SIMBAD references

The high-redshift radio galaxy 4C 41.17 has been shown in earlier work to consist of a powerful radio source in which there is strong evidence for jet-induced star formation along the radio axis. We argue that nuclear photoionization is not responsible for the excitation of the emission line clouds, and we construct a jet-cloud interaction model to explain the major features revealed by the detailed radio, optical, and spectroscopic data of 4C 41.17. The interaction of a high-powered (∼10⁴⁶ ergs.s^–1) jet with a dense cloud in the halo of 4C 41.17 produces shock-excited emission-line nebulosity through ∼1000 km.s^–1 shocks and induces star formation. The C IV luminosity emanating from the shock implies that the preshock density in the line-emitting cloud is high enough (hydrogen density ∼ 1-10 cm^–3) that shock-initiated star formation could proceed on a timescale (∼a fewx10⁶ yr) well within the estimated dynamical age (∼3x10⁷ yr) of the radio source. Broad (FWHM~1100-1400 km.s^–1) emission lines are attributed to the disturbance of the gas cloud by a partial bow shock, and narrow emission lines (FWHM~500-650 km.s^–1; in particular, C IV λλ1548, 1550) arise in precursor emission in relatively low-metallicity gas or in shocked line emission in the lateral regions of the bow shock.

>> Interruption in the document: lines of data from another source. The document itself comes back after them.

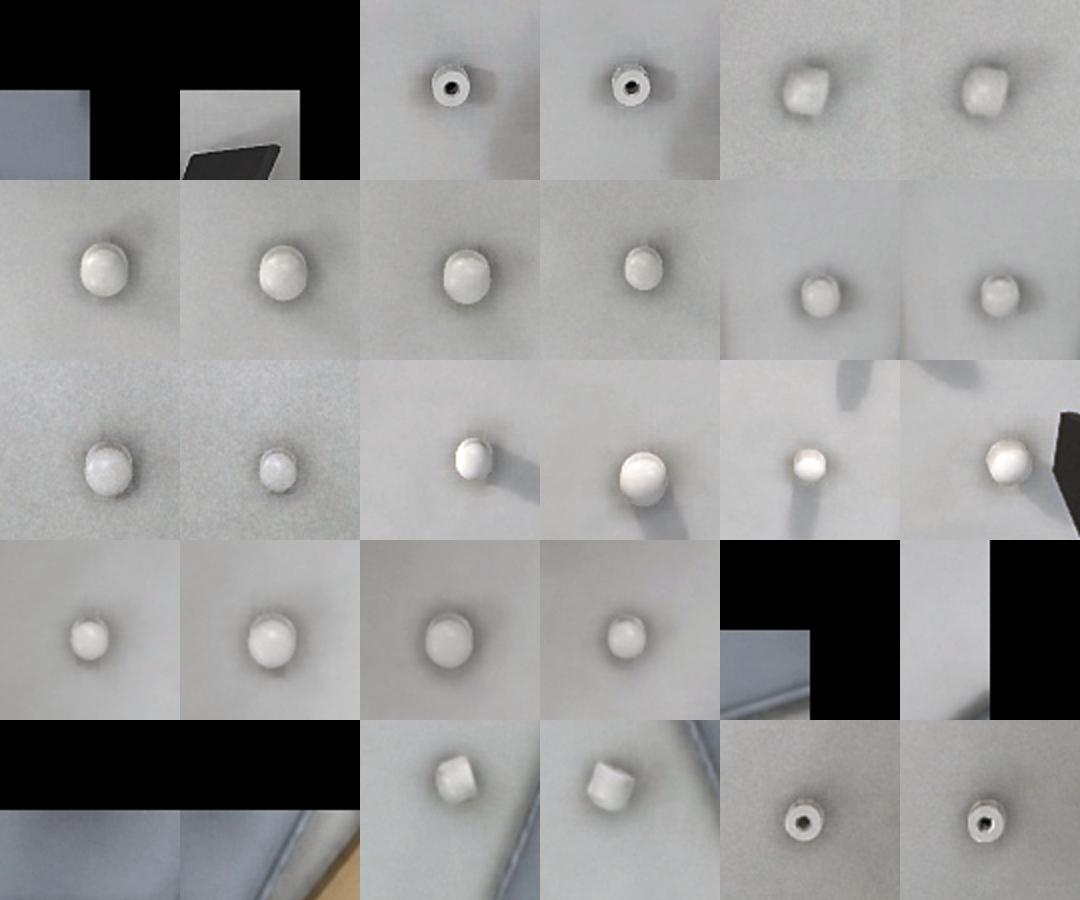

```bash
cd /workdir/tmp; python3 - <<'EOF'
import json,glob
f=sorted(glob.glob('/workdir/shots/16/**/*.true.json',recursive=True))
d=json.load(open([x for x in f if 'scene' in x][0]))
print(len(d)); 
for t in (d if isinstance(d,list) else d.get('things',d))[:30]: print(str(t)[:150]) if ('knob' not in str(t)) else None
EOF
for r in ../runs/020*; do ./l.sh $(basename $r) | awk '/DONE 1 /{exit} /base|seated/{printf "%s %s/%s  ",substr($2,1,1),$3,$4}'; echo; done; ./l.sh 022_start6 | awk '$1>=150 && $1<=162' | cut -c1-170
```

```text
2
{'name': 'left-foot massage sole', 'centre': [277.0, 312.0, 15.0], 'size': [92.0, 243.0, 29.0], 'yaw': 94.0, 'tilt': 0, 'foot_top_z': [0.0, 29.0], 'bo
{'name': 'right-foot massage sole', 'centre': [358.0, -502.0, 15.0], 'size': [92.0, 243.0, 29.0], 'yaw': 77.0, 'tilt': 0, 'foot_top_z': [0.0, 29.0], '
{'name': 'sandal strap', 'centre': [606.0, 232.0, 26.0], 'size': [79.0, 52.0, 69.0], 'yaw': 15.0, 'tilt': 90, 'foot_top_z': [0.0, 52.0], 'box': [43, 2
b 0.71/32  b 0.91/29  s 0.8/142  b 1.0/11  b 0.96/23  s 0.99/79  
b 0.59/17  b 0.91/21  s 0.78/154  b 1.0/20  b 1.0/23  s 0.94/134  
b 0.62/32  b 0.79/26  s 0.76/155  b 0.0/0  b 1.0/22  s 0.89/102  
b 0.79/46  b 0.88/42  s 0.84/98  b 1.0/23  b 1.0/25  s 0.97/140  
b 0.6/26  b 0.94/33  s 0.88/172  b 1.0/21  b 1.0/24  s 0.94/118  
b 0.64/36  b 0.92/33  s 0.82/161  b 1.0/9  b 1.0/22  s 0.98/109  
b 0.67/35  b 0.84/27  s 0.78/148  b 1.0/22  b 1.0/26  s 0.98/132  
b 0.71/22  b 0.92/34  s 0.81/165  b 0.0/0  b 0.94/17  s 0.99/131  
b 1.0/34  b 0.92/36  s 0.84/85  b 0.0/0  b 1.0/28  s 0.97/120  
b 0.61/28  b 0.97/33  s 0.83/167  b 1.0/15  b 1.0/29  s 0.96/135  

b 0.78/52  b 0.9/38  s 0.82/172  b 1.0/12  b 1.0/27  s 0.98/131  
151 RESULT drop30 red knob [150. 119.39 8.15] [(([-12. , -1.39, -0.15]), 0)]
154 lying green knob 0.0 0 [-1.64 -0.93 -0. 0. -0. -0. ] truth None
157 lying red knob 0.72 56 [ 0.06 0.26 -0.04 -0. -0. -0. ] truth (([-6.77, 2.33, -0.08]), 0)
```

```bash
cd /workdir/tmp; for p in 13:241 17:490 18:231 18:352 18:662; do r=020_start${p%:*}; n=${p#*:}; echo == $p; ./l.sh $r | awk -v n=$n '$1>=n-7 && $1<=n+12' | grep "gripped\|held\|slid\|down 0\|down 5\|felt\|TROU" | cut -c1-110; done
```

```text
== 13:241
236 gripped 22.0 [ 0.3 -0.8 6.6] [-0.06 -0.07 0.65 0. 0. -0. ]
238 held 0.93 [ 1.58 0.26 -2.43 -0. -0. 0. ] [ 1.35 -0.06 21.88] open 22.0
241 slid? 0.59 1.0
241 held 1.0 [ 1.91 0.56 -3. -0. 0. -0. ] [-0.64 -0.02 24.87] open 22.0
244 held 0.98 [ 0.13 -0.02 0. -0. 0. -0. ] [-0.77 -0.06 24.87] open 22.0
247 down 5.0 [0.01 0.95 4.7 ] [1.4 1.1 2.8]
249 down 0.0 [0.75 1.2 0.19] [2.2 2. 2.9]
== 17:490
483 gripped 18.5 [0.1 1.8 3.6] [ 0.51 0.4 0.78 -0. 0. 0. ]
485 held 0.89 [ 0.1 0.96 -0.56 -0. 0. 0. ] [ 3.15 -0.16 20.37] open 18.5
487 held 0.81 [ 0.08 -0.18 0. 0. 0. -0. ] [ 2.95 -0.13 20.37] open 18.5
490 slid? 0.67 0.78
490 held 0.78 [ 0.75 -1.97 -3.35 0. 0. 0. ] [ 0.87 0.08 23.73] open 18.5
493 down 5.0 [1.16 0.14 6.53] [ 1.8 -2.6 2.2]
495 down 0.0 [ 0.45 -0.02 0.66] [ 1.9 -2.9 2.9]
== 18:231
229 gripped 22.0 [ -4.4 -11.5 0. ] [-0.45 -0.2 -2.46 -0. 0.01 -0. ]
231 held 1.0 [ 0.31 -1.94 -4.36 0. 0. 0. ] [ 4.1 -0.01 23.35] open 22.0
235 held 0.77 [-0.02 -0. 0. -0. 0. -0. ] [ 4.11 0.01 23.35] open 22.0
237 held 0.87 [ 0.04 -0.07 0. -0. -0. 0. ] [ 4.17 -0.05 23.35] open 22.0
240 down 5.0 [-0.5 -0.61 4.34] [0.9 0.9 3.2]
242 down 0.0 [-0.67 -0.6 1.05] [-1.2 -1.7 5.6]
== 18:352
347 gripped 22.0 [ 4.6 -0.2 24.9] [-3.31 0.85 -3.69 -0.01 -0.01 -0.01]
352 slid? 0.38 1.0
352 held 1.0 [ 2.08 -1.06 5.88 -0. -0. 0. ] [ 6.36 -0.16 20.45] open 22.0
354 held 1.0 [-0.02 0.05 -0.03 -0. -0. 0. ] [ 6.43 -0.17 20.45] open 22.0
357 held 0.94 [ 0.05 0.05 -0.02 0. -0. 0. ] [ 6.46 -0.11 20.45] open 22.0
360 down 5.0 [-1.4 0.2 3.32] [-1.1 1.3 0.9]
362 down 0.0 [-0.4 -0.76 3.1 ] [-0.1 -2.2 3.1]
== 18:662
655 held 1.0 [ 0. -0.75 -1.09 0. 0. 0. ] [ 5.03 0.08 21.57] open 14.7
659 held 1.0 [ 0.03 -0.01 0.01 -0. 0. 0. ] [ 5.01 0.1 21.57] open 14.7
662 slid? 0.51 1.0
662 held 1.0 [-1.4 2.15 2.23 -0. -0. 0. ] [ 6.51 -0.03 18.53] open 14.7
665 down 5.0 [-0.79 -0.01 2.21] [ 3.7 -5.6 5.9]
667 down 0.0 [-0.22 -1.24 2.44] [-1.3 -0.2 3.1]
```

The implied baryonic mass ∼8x10¹⁰ M_☉ of the cloud is high and implies that Milky Way size condensations existed in the environments of forming radio galaxies at a redshift of 3.8. Our interpretation of the data provides a physical basis for the alignment of the radio, emission-line, and UV continuum images in some of the highest redshift radio galaxies, and the analysis presented here may form a basis for the calculation of densities and cloud masses in other high-redshift radio galaxies.